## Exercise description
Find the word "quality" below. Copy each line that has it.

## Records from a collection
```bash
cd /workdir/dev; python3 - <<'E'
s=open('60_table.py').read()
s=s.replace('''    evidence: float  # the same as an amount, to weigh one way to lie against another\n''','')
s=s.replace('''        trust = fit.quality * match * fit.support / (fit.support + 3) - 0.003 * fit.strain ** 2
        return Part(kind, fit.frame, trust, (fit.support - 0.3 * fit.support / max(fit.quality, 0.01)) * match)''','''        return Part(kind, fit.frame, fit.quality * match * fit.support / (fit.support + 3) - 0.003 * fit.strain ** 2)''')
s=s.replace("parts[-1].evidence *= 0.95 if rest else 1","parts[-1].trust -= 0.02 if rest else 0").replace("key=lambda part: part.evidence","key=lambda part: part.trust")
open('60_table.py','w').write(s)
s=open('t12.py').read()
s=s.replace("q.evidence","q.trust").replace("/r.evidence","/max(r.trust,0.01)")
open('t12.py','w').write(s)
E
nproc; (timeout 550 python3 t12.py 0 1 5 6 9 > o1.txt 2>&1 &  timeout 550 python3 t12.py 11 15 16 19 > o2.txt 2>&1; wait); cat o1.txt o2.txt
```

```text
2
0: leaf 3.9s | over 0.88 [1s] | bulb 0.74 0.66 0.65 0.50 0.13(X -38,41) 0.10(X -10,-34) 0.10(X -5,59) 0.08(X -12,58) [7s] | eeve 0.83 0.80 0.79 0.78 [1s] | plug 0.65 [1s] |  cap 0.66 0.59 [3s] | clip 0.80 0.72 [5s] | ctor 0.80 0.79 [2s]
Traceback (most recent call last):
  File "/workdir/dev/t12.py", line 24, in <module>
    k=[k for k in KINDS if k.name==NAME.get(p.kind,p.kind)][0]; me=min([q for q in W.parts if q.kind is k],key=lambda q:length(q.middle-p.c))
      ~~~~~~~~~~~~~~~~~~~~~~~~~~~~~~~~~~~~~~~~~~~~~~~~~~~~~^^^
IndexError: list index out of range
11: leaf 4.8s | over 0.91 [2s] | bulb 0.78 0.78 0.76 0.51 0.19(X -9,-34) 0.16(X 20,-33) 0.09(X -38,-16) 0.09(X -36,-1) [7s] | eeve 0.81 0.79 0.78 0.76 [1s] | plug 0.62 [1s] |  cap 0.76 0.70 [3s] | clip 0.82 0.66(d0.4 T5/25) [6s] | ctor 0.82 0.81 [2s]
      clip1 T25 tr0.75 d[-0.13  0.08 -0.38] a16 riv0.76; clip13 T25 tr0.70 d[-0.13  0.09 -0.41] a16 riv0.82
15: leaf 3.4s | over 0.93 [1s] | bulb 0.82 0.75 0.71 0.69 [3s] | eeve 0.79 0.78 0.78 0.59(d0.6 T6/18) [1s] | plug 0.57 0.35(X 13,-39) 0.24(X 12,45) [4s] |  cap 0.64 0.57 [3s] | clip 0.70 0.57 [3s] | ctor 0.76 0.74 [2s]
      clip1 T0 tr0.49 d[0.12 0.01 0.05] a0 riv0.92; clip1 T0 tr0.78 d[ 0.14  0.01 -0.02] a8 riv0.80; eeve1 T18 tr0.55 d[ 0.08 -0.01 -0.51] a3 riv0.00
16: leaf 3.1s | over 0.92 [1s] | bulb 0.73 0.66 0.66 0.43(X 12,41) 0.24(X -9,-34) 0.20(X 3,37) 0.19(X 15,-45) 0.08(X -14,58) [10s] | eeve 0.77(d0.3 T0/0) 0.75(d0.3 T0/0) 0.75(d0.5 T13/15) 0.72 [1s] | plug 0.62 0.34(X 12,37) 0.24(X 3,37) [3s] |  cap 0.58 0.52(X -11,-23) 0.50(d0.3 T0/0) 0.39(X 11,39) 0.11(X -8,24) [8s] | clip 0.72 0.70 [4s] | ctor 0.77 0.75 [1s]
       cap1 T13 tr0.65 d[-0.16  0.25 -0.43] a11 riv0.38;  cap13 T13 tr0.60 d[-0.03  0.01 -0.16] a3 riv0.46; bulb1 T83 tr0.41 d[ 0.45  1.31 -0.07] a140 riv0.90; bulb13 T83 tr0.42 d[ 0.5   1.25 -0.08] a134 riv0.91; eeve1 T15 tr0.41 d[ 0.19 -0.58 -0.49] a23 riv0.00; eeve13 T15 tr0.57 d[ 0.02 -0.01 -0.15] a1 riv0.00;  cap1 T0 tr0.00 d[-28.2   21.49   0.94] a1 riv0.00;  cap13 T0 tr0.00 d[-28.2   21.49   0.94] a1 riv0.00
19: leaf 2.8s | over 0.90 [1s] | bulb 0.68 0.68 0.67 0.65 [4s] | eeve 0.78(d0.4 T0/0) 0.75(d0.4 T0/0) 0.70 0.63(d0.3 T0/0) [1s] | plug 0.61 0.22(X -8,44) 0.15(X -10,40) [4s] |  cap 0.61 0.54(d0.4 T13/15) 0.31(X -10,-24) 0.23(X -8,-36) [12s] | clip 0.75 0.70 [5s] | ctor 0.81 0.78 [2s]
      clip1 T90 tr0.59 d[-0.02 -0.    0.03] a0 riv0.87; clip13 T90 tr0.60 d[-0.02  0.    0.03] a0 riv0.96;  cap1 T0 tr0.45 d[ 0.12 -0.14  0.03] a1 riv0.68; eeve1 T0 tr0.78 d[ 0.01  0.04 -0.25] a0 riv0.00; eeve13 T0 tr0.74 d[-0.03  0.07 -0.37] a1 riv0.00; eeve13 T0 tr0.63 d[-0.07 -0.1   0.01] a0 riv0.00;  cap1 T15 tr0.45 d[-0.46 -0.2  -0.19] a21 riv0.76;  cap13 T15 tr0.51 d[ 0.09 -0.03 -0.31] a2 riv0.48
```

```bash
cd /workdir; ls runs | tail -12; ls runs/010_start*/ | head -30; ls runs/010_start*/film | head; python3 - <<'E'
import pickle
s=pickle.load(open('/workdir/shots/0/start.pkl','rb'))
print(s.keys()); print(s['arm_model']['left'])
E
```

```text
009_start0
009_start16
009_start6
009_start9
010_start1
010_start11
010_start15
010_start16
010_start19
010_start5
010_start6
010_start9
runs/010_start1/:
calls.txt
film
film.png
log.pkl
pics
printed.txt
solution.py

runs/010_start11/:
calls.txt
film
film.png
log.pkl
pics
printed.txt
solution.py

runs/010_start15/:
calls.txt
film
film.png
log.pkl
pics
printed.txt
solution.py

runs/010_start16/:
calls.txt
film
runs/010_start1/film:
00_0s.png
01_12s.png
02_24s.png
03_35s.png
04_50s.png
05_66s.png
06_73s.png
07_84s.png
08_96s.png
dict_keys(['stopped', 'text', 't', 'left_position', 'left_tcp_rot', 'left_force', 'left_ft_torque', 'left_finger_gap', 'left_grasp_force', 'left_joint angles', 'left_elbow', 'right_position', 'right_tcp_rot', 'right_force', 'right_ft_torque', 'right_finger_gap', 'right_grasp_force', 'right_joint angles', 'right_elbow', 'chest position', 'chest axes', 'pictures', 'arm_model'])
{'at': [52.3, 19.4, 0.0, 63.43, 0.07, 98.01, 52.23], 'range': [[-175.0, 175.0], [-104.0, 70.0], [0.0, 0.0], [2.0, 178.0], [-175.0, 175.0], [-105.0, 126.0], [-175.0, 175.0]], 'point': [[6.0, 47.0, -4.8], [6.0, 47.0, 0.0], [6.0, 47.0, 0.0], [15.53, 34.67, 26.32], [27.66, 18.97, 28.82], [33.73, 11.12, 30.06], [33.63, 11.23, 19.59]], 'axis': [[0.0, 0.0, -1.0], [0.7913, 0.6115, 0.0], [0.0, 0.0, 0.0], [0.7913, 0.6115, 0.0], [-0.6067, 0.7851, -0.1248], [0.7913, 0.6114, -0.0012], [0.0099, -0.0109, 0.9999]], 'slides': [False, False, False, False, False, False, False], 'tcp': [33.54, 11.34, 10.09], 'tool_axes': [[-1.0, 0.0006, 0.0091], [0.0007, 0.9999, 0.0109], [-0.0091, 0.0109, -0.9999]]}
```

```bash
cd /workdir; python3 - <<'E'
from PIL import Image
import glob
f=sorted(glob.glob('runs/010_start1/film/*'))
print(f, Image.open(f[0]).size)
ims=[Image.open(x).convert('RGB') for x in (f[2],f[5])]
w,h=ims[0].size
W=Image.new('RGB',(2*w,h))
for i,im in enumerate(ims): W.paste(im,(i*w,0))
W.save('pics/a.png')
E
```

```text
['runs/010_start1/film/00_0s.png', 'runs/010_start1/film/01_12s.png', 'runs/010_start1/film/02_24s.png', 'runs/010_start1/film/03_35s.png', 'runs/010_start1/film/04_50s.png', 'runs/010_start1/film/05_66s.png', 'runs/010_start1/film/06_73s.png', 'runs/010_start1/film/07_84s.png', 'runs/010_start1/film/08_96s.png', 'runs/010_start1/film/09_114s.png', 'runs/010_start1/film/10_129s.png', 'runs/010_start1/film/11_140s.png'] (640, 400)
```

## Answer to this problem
s=s.replace('''        trust = fit.quality * match * fit.support / (fit.support + 3) - 0.003 * fit.strain ** 2
        return Part(kind, fit.frame, trust, (fit.support - 0.3 * fit.support / max(fit.quality, 0.01)) * match)''','''        return Part(kind, fit.frame, fit.quality * match * fit.support / (fit.support + 3) - 0.003 * fit.strain ** 2)''')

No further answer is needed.